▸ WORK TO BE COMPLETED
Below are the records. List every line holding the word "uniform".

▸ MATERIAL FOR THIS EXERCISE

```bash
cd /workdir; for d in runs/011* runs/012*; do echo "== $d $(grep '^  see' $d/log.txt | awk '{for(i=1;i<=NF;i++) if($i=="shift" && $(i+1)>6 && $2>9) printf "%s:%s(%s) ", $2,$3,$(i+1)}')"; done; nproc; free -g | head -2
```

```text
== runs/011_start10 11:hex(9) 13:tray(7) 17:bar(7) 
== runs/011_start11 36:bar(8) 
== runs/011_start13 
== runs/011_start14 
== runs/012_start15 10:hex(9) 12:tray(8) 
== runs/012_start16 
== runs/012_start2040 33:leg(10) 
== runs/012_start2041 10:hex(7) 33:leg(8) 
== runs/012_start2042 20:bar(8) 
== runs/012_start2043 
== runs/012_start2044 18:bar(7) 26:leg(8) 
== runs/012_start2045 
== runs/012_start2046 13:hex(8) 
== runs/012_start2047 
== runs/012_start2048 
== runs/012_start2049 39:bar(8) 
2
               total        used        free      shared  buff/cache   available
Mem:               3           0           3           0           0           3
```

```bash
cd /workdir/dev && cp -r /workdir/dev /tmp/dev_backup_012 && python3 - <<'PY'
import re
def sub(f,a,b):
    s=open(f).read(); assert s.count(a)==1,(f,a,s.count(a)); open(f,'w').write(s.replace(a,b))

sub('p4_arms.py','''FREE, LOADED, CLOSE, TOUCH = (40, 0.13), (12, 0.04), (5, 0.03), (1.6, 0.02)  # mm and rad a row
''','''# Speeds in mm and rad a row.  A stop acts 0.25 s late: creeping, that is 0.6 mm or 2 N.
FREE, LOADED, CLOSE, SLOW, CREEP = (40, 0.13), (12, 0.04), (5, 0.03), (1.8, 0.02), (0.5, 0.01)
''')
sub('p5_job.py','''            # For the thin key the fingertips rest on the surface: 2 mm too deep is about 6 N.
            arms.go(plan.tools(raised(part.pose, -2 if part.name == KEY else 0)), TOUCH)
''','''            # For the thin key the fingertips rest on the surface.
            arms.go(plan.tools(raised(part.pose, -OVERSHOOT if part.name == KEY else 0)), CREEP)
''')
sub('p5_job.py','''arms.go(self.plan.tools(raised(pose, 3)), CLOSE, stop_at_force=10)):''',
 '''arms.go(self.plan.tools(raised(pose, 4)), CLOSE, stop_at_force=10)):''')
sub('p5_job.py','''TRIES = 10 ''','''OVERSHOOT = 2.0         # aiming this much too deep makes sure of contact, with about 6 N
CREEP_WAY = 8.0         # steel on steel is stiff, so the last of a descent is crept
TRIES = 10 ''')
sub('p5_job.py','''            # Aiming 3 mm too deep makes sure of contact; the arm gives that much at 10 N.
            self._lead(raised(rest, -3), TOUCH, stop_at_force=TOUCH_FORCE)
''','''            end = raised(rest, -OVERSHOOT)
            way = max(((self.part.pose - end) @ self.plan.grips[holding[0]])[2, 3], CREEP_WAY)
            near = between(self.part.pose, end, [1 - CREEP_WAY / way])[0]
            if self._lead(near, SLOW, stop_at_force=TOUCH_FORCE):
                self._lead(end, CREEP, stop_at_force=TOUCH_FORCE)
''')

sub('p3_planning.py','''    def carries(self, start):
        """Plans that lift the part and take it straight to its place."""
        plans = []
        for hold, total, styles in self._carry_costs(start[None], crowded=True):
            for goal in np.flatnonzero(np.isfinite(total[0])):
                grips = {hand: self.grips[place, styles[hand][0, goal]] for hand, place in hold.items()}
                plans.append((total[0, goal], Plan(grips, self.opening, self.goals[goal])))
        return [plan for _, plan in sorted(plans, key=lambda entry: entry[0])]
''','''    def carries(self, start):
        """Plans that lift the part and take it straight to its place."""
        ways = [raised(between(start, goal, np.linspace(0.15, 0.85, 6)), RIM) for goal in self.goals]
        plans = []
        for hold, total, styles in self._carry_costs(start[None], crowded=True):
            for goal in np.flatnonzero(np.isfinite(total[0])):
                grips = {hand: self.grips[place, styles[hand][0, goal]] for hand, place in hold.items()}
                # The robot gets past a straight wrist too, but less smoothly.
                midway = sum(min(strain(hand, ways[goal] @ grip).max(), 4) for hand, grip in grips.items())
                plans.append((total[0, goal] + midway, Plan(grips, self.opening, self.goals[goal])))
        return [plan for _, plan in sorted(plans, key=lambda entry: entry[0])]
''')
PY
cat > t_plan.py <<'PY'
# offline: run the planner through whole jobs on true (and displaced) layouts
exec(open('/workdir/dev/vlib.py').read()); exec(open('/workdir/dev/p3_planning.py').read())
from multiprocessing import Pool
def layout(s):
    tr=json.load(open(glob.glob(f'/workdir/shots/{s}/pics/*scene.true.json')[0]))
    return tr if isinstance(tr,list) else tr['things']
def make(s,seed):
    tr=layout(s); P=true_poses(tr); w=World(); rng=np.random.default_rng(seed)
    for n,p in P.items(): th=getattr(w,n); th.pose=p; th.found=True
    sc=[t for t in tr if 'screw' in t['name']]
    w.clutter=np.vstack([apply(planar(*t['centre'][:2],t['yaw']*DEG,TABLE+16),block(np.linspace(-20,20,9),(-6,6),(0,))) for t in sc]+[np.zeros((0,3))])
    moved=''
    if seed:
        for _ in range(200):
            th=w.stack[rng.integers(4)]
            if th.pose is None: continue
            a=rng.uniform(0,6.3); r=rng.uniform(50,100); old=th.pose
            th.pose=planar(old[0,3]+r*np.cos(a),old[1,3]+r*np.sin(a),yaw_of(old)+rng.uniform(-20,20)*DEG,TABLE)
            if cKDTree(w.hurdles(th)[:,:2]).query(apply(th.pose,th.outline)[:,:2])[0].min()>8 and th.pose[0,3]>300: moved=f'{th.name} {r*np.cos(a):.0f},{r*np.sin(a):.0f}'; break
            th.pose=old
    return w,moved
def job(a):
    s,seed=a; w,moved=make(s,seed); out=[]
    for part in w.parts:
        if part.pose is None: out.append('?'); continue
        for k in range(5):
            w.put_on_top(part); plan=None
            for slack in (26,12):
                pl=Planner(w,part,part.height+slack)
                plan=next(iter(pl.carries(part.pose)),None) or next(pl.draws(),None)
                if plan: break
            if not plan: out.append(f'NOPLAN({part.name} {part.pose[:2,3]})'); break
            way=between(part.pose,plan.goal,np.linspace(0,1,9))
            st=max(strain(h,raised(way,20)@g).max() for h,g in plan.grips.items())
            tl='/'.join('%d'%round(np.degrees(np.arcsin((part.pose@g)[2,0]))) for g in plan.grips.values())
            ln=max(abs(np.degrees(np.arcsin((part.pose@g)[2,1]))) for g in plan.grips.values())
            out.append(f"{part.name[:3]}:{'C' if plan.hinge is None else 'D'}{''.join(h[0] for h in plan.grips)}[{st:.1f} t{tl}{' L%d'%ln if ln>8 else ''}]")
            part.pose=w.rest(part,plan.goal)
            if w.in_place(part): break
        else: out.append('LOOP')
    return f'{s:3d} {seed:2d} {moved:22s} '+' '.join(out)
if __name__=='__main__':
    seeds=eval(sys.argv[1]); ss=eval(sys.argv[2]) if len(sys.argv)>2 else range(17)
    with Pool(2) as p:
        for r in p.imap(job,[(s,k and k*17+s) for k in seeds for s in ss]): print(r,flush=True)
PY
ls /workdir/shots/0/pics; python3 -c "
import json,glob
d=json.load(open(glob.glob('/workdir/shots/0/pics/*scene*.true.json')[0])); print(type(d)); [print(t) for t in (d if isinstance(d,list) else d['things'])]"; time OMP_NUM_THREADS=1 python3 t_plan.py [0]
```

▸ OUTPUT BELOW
            a=rng.uniform(0,6.3); r=rng.uniform(50,100); old=th.pose
            th.pose=planar(old[0,3]+r*np.cos(a),old[1,3]+r*np.sin(a),yaw_of(old)+rng.uniform(-20,20)*DEG,TABLE)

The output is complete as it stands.